DH6, Refuting the Central Point:

Chapter 3, 'Why There Almost Certainly is No God,' is the heart of the book... [Dawkins says] the existence of God is monumentally improbable... So why does he think theism is enormously improbable? The answer: if there were such a person as God, he would have to be enormously complex, and the more complex something is, the less probable it is: "However statistically improbable the entity you seek to explain by invoking a designer, the designer himself has got to be at least as improbable..."

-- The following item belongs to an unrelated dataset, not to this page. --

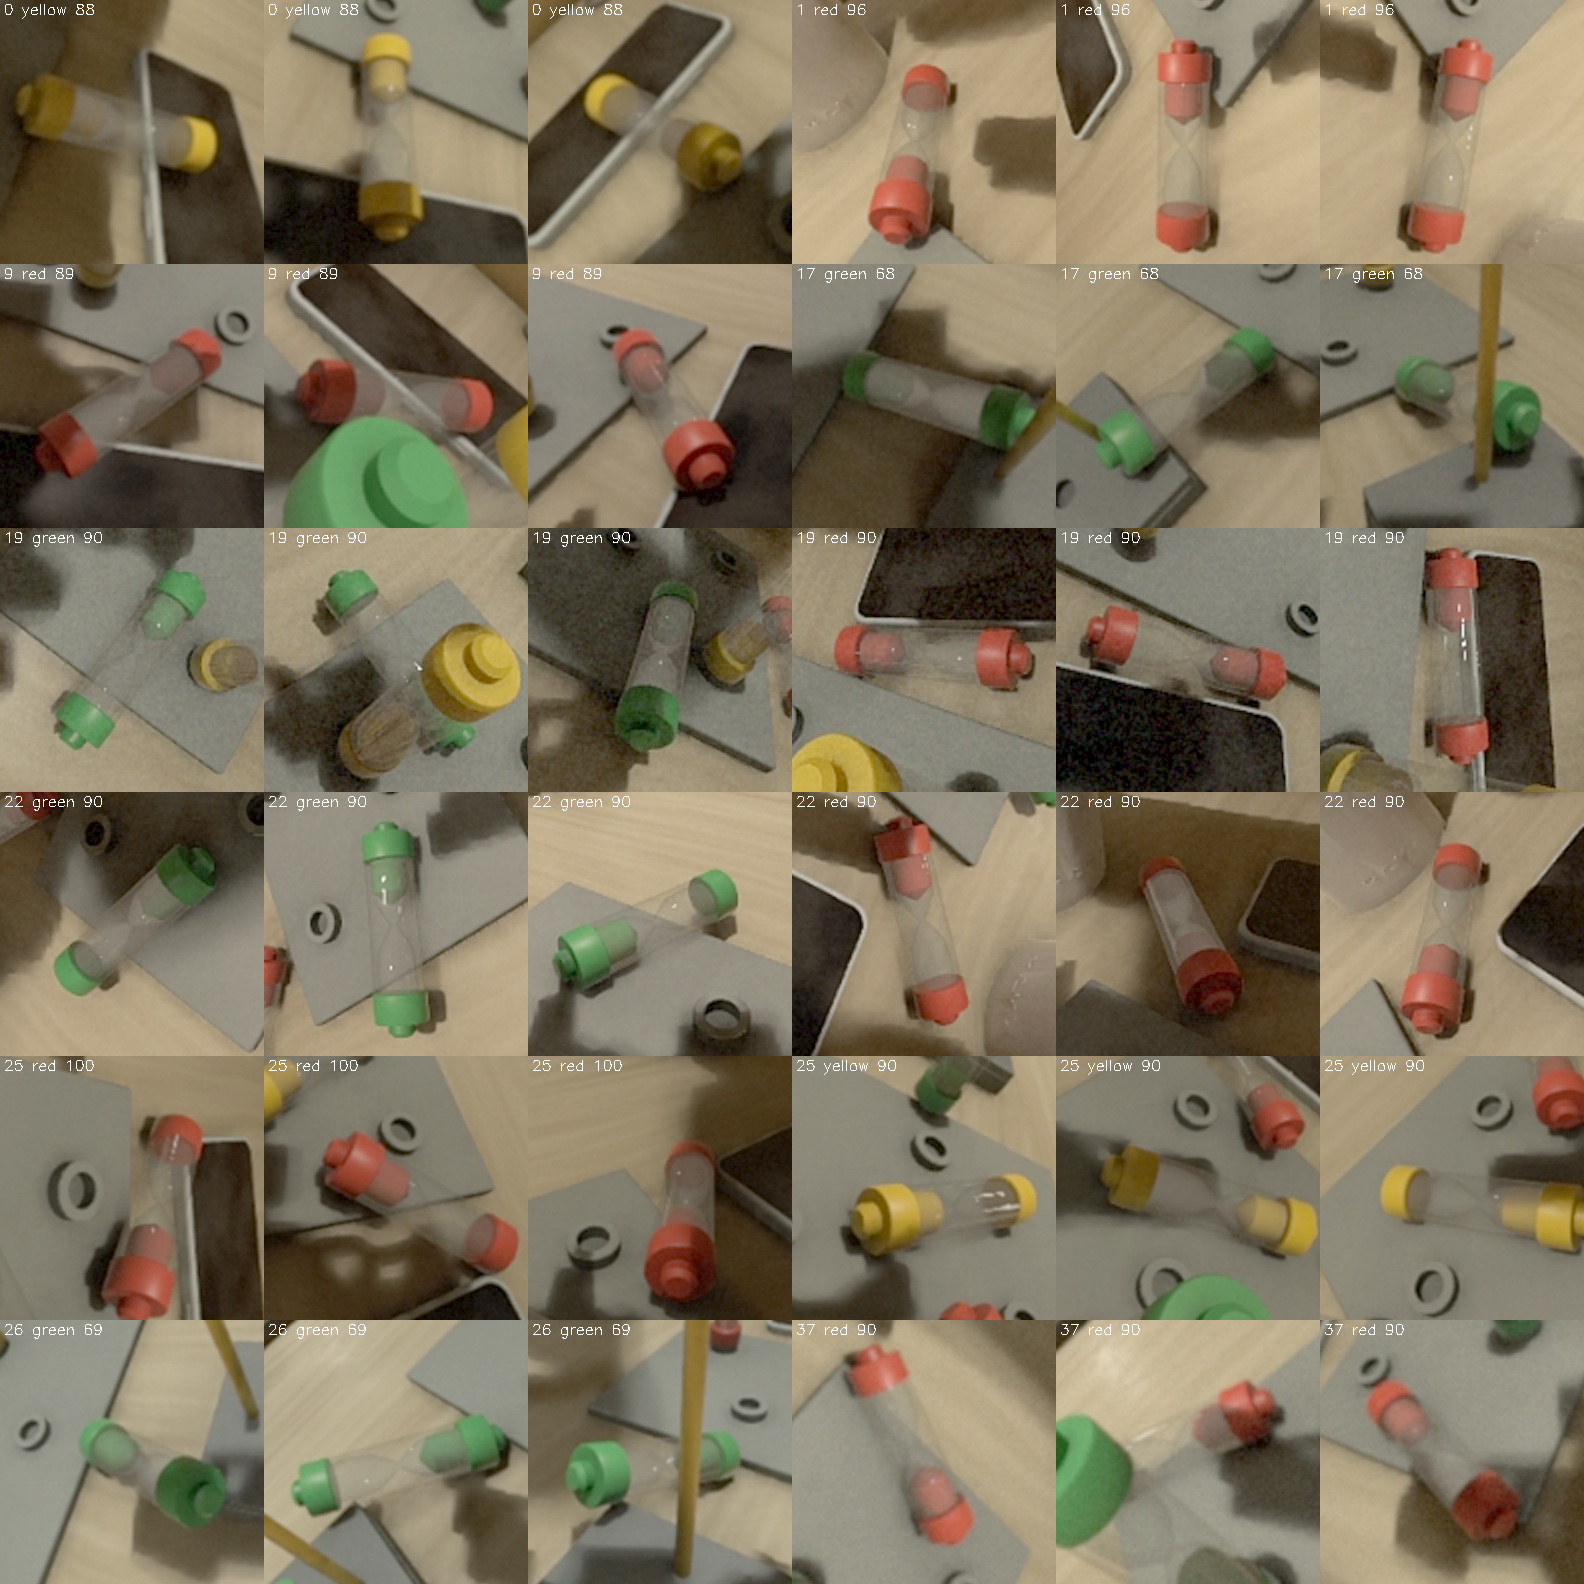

...What can be said for this argument? Not much. First, is God complex? According to much classical theology... God is simple, and simple in a very strong sense... More remarkable, perhaps, is that according to Dawkins' own definition of complexity, God is not complex. According to [Dawkins] something is complex if it has parts that are "arranged in a way that is unlikely to have arisen by chance alone." But of course God is a spirit, not a material object at all, and hence has no parts. Therefore, given the definition of complexity Dawkins himself proposes, God is not complex.3


Of course, even a DH6 or DH7 disagreement can still be wrong. But at the very least, these labels can help us highlight the parts of a disagreement that matter for getting at the truth.

Also see: Causes of Disagreements.





1 This article is an update to my earlier post on CSA.

2 Sometimes the term "steel man" is used to refer to a position's or argument's improved form. A straw man is a misrepresentation of someone's position or argument that is easy to defeat: a "steel man" is an improvement of someone's position or argument that is harder to defeat than their originally stated position or argument.

3 For an example of DH7 in action, see Wielenberg (2009). Wielenberg, an atheist, tries to fix the deficiencies of Dawkins' central argument for atheism, and then shows that even this improved argument does not succeed.